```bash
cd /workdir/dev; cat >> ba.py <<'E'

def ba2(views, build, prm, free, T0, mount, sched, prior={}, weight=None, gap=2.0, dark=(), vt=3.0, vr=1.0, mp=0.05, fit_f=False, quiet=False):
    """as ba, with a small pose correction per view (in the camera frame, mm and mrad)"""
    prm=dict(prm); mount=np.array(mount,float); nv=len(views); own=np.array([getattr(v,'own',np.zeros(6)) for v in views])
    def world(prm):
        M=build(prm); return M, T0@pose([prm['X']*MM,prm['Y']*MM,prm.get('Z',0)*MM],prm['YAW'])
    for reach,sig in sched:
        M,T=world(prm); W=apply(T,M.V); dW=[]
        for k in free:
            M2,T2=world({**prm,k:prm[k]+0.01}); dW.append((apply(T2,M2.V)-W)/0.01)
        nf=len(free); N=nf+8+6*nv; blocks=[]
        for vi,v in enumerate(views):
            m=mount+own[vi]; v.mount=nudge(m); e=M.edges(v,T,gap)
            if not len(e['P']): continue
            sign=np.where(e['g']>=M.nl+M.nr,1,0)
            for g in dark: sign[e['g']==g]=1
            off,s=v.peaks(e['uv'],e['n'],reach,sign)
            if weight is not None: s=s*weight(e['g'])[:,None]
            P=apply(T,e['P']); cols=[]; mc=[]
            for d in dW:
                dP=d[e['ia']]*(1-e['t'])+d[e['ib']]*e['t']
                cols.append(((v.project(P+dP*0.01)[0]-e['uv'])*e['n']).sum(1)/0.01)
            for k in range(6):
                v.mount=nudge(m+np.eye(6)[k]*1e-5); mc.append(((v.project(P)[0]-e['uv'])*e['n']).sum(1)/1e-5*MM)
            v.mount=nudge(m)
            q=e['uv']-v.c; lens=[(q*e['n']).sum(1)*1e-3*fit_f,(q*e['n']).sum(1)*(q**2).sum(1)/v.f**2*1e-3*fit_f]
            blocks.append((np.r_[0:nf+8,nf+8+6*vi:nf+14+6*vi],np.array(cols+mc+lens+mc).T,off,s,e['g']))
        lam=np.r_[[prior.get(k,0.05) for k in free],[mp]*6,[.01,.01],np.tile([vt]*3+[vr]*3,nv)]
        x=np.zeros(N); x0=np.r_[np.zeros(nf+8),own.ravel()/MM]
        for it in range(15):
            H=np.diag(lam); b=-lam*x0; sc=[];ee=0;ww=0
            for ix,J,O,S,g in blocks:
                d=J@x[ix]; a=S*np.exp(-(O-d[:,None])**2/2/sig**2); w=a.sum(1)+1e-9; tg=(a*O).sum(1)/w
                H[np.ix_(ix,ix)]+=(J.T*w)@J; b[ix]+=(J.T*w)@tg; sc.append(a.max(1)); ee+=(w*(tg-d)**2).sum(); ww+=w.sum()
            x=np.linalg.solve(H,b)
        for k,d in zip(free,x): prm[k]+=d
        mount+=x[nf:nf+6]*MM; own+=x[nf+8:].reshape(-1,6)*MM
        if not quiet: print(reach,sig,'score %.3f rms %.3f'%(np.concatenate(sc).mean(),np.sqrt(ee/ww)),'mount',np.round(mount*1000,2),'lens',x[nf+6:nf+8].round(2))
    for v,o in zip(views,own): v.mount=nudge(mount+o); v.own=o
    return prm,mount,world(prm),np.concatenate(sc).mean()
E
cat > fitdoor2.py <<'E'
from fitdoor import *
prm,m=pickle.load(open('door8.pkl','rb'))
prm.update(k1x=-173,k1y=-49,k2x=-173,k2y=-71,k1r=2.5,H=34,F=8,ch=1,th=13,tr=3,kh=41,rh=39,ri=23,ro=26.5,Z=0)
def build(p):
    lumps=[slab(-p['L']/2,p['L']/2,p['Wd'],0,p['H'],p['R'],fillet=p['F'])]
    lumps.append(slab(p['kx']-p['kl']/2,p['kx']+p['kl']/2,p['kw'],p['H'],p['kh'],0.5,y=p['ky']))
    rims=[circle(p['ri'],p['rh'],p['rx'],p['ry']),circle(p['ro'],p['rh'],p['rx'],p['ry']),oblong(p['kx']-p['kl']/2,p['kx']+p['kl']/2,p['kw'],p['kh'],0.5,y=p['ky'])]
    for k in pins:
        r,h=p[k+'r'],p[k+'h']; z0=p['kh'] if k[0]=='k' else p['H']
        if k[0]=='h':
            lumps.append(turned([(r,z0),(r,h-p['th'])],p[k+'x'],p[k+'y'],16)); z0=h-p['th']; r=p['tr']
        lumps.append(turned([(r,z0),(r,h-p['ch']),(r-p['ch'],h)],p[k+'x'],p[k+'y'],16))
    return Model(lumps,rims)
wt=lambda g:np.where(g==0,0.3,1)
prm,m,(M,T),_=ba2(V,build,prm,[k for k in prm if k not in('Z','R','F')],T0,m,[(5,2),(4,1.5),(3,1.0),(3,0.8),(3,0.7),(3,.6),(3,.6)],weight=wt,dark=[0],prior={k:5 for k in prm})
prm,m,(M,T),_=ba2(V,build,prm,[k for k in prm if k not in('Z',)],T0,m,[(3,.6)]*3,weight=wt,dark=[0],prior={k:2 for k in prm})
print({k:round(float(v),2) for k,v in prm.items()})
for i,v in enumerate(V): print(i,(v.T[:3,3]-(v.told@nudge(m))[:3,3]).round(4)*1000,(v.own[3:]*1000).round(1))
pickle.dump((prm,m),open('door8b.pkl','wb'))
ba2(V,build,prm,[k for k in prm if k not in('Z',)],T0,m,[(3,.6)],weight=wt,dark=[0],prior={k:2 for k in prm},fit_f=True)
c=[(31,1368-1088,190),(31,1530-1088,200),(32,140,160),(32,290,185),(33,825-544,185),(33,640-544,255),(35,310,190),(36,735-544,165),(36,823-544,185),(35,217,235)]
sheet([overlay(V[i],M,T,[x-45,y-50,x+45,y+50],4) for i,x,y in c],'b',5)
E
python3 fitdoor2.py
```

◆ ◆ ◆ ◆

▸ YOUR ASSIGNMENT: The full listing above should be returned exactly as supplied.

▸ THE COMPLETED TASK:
```bash
cd /workdir/dev; cat >> ba.py <<'E'

def ba2(views, build, prm, free, T0, mount, sched, prior={}, weight=None, gap=2.0, dark=(), vt=3.0, vr=1.0, mp=0.05, fit_f=False, quiet=False):
    """as ba, with a small pose correction per view (in the camera frame, mm and mrad)"""
    prm=dict(prm); mount=np.array(mount,float); nv=len(views); own=np.array([getattr(v,'own',np.zeros(6)) for v in views])
    def world(prm):
        M=build(prm); return M, T0@pose([prm['X']*MM,prm['Y']*MM,prm.get('Z',0)*MM],prm['YAW'])
    for reach,sig in sched:
        M,T=world(prm); W=apply(T,M.V); dW=[]
        for k in free:
            M2,T2=world({**prm,k:prm[k]+0.01}); dW.append((apply(T2,M2.V)-W)/0.01)
        nf=len(free); N=nf+8+6*nv; blocks=[]
        for vi,v in enumerate(views):
            m=mount+own[vi]; v.mount=nudge(m); e=M.edges(v,T,gap)
            if not len(e['P']): continue
            sign=np.where(e['g']>=M.nl+M.nr,1,0)
            for g in dark: sign[e['g']==g]=1
            off,s=v.peaks(e['uv'],e['n'],reach,sign)
            if weight is not None: s=s*weight(e['g'])[:,None]
            P=apply(T,e['P']); cols=[]; mc=[]
            for d in dW:
                dP=d[e['ia']]*(1-e['t'])+d[e['ib']]*e['t']
                cols.append(((v.project(P+dP*0.01)[0]-e['uv'])*e['n']).sum(1)/0.01)
            for k in range(6):
                v.mount=nudge(m+np.eye(6)[k]*1e-5); mc.append(((v.project(P)[0]-e['uv'])*e['n']).sum(1)/1e-5*MM)
            v.mount=nudge(m)
            q=e['uv']-v.c; lens=[(q*e['n']).sum(1)*1e-3*fit_f,(q*e['n']).sum(1)*(q**2).sum(1)/v.f**2*1e-3*fit_f]
            blocks.append((np.r_[0:nf+8,nf+8+6*vi:nf+14+6*vi],np.array(cols+mc+lens+mc).T,off,s,e['g']))
        lam=np.r_[[prior.get(k,0.05) for k in free],[mp]*6,[.01,.01],np.tile([vt]*3+[vr]*3,nv)]
        x=np.zeros(N); x0=np.r_[np.zeros(nf+8),own.ravel()/MM]
        for it in range(15):
            H=np.diag(lam); b=-lam*x0; sc=[];ee=0;ww=0
            for ix,J,O,S,g in blocks:
                d=J@x[ix]; a=S*np.exp(-(O-d[:,None])**2/2/sig**2); w=a.sum(1)+1e-9; tg=(a*O).sum(1)/w
                H[np.ix_(ix,ix)]+=(J.T*w)@J; b[ix]+=(J.T*w)@tg; sc.append(a.max(1)); ee+=(w*(tg-d)**2).sum(); ww+=w.sum()
            x=np.linalg.solve(H,b)
        for k,d in zip(free,x): prm[k]+=d
        mount+=x[nf:nf+6]*MM; own+=x[nf+8:].reshape(-1,6)*MM
        if not quiet: print(reach,sig,'score %.3f rms %.3f'%(np.concatenate(sc).mean(),np.sqrt(ee/ww)),'mount',np.round(mount*1000,2),'lens',x[nf+6:nf+8].round(2))
    for v,o in zip(views,own): v.mount=nudge(mount+o); v.own=o
    return prm,mount,world(prm),np.concatenate(sc).mean()
E
cat > fitdoor2.py <<'E'
from fitdoor import *
prm,m=pickle.load(open('door8.pkl','rb'))
prm.update(k1x=-173,k1y=-49,k2x=-173,k2y=-71,k1r=2.5,H=34,F=8,ch=1,th=13,tr=3,kh=41,rh=39,ri=23,ro=26.5,Z=0)
def build(p):
    lumps=[slab(-p['L']/2,p['L']/2,p['Wd'],0,p['H'],p['R'],fillet=p['F'])]
    lumps.append(slab(p['kx']-p['kl']/2,p['kx']+p['kl']/2,p['kw'],p['H'],p['kh'],0.5,y=p['ky']))
    rims=[circle(p['ri'],p['rh'],p['rx'],p['ry']),circle(p['ro'],p['rh'],p['rx'],p['ry']),oblong(p['kx']-p['kl']/2,p['kx']+p['kl']/2,p['kw'],p['kh'],0.5,y=p['ky'])]
    for k in pins:
        r,h=p[k+'r'],p[k+'h']; z0=p['kh'] if k[0]=='k' else p['H']
        if k[0]=='h':
            lumps.append(turned([(r,z0),(r,h-p['th'])],p[k+'x'],p[k+'y'],16)); z0=h-p['th']; r=p['tr']
        lumps.append(turned([(r,z0),(r,h-p['ch']),(r-p['ch'],h)],p[k+'x'],p[k+'y'],16))
    return Model(lumps,rims)
wt=lambda g:np.where(g==0,0.3,1)
prm,m,(M,T),_=ba2(V,build,prm,[k for k in prm if k not in('Z','R','F')],T0,m,[(5,2),(4,1.5),(3,1.0),(3,0.8),(3,0.7),(3,.6),(3,.6)],weight=wt,dark=[0],prior={k:5 for k in prm})
prm,m,(M,T),_=ba2(V,build,prm,[k for k in prm if k not in('Z',)],T0,m,[(3,.6)]*3,weight=wt,dark=[0],prior={k:2 for k in prm})
print({k:round(float(v),2) for k,v in prm.items()})
for i,v in enumerate(V): print(i,(v.T[:3,3]-(v.told@nudge(m))[:3,3]).round(4)*1000,(v.own[3:]*1000).round(1))
pickle.dump((prm,m),open('door8b.pkl','wb'))
ba2(V,build,prm,[k for k in prm if k not in('Z',)],T0,m,[(3,.6)],weight=wt,dark=[0],prior={k:2 for k in prm},fit_f=True)
c=[(31,1368-1088,190),(31,1530-1088,200),(32,140,160),(32,290,185),(33,825-544,185),(33,640-544,255),(35,310,190),(36,735-544,165),(36,823-544,185),(35,217,235)]
sheet([overlay(V[i],M,T,[x-45,y-50,x+45,y+50],4) for i,x,y in c],'b',5)
E
python3 fitdoor2.py
```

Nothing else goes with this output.